By Steven McGinty
In April 2011, the Government Digital Service (GDS) was launched to lead the digital transformation of government. The focus was on making public services digital by default (a policy which envisions most public services being delivered online), and simpler, clearer and faster to use.
Their first major project was the development of GOV.UK. It was to act as the primary source for UK government data and would replace a number of existing websites, including DirectGov. Overall, GOV.UK has been viewed as a GDS success story.
In the latest GDS progress report, it was highlighted that:
- Over 300 agency and arm’s length bodies’ (ALB) websites had been transitioned over to GOV.UK by the end of 2014;
- The GOV.UK website averaged 12 million weekly unique visitors in the first quarter of 2015 (25th most used website in the UK);
- The GOV.UK website saw 13.6 million unique visitors and 21.2 million visits in the last week of January 2015 (this was the likely the result of the 31st January Self-Assessment tax return deadline).
However, GOV.UK has not been without its critics. In February, the Register revealed documents that said that the GDS knew that GOV.UK was:
“destroying useful online services and replacing them with trendy webpages bereft of useful information”

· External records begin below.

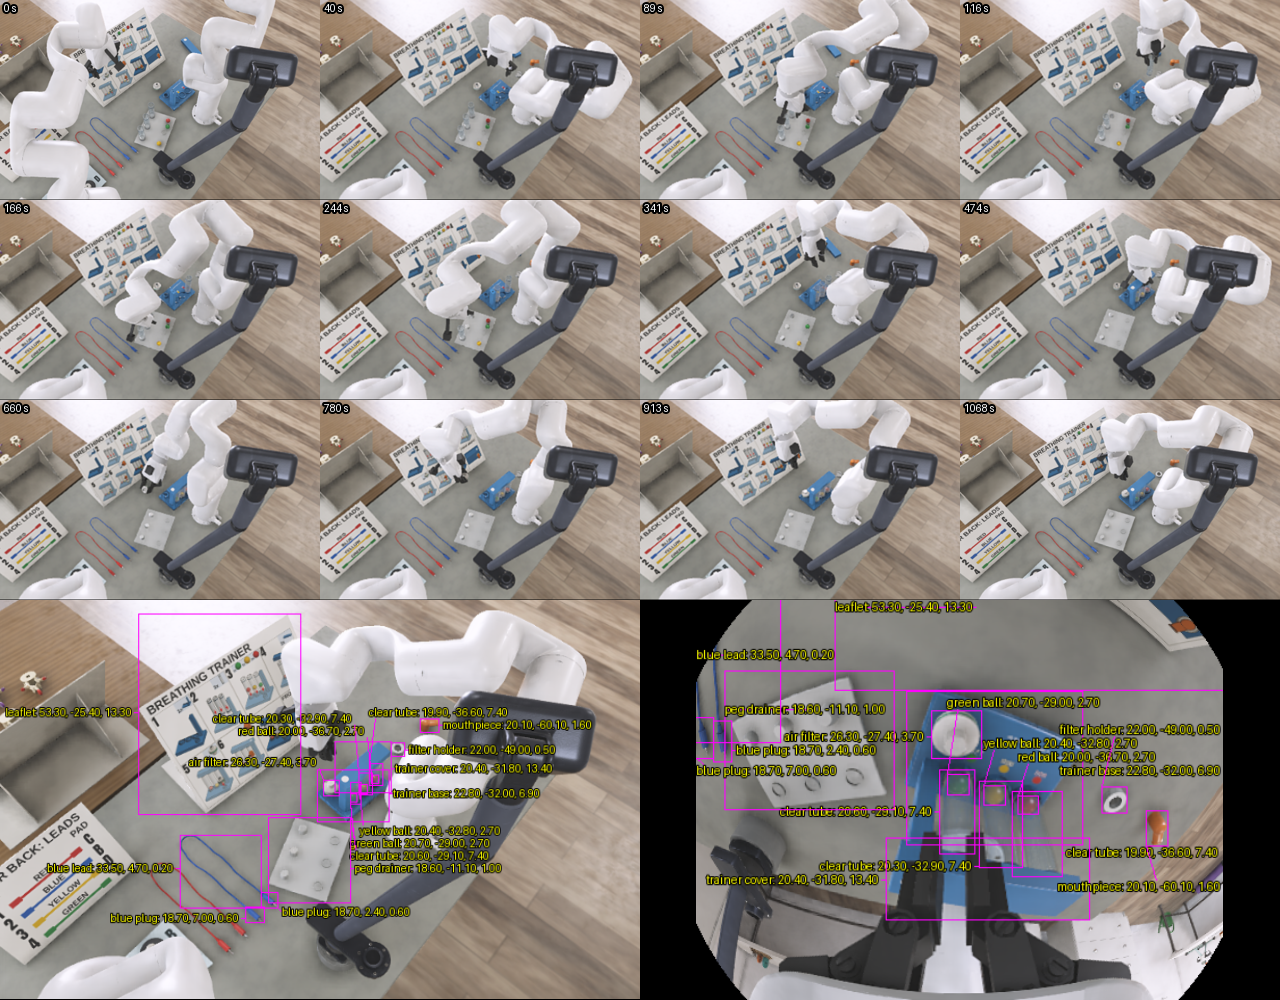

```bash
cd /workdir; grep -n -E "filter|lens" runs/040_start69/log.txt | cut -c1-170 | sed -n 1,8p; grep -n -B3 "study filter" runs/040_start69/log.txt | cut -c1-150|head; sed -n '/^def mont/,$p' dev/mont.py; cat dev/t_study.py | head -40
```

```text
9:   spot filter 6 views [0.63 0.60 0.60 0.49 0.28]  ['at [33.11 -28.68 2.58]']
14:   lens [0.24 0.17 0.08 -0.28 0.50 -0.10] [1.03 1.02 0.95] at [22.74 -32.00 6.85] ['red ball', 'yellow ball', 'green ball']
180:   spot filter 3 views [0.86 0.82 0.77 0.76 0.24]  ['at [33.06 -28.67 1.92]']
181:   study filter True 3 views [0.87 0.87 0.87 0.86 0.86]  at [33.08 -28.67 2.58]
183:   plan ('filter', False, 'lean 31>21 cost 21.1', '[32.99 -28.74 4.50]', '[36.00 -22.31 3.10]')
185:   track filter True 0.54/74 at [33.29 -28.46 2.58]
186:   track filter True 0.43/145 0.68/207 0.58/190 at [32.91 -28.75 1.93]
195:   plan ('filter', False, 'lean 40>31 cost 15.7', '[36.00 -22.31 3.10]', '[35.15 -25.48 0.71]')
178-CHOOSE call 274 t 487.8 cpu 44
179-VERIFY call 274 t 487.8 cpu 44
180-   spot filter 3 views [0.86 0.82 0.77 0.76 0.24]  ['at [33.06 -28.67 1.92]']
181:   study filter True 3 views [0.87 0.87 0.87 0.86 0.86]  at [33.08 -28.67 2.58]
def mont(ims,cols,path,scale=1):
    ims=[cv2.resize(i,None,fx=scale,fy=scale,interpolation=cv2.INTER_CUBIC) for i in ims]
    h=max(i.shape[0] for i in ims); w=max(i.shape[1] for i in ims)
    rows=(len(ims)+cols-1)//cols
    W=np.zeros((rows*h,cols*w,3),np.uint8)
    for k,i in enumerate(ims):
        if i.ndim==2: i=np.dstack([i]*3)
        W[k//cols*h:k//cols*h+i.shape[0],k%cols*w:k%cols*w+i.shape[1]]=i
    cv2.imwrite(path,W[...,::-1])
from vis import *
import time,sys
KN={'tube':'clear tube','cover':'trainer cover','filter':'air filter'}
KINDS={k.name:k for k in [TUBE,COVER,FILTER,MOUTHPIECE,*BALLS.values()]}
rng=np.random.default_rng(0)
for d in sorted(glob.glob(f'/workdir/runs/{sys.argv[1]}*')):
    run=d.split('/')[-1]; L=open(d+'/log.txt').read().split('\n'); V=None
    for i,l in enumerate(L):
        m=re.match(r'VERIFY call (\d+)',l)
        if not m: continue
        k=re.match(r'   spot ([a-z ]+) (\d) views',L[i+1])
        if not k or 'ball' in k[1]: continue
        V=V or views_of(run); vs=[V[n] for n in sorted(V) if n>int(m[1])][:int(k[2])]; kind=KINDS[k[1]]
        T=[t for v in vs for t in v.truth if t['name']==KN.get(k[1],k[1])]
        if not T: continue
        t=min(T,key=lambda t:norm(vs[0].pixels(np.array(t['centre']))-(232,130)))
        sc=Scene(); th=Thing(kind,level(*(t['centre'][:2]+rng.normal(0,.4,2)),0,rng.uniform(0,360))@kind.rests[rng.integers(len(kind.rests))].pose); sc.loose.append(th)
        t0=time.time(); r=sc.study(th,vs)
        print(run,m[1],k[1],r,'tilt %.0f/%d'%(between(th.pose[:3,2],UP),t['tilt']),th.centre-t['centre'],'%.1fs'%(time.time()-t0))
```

One noted failure was the transition of the Home Office visa and immigration site to GOV.UK. According to their own analysis, the GDS did not have a good enough understanding of the users’ needs.
GDS in turmoil?
At the beginning of August 2015, Executive Director of the GDS Mike Bracken announced he was leaving. In an interview, Mike Bracken explained that he was leaving due to the “stresses and strains” of the role. The current GDS Chief Operating Officer Stephen Foreshew-Cain will move up and replace him.
There have also been a number of other senior GDS leaders departing. These include:
- Deputy Director Tom Loosemore
- Director of Strategy Russell Davies
- Director of Design Ben Terrett
- Head of User Research Leisa Reichelt
- Transformation Programme Director of the Government Digital Service Michael Beaven.
These changes have led to speculation about the future of the GDS. Last financial year, the service had a budget of £58 million and approximately 700 members of staff. Computerworld have suggested that the GDS could undergo substantial cuts as part of the HM Treasury’s spending review. If so, the impact could fundamentally change the GDS’ role.
In August, Matt Hancock MP, Minister for the Cabinet Office, reiterated his support for the GDS. He said:
“the work that GDS is doing, and the vision of Government as a Platform, is changing the core infrastructure of shared digital systems, technology and processes.”
The Minister then went on to emphasise that the GDS has extremely talented people and has a lot more to contribute in the future.
In addition, Eddie Copeland, Head of Technology Policy at the Policy Exchange has outlined 5 points of focus for the ‘next phase’ of the GDS. These include:
- Be guardian of the rules – the government should lead the way in defining the standards of how front-end government IT should work, although should not be concerned about who provides it, whether that’s public or private sector.
- Focus on the user / citizen experience – the government should focus on providing a positive customer experience and creating online transactions that are needed.
- Lead on open standards for data – the use of open standards would reduce the technical barriers to sharing information between different systems.
- Be an informed customer – failed IT projects were often the fault of the government, therefore the government needs to become a smarter, more demanding customer.
- Scale best practice – all departments should learn from the successes of the GDS, and try to implement innovative solutions where possible.
It’s likely that the GDS will play an important role in the continued digital transformation of government services. However, some – including Eddie Copeland – believe that the GDS will become a smaller organisation. As a result, there may be opportunities for the private sector to get involved in supporting the digital transformation, particularly if they can provide a solid business case.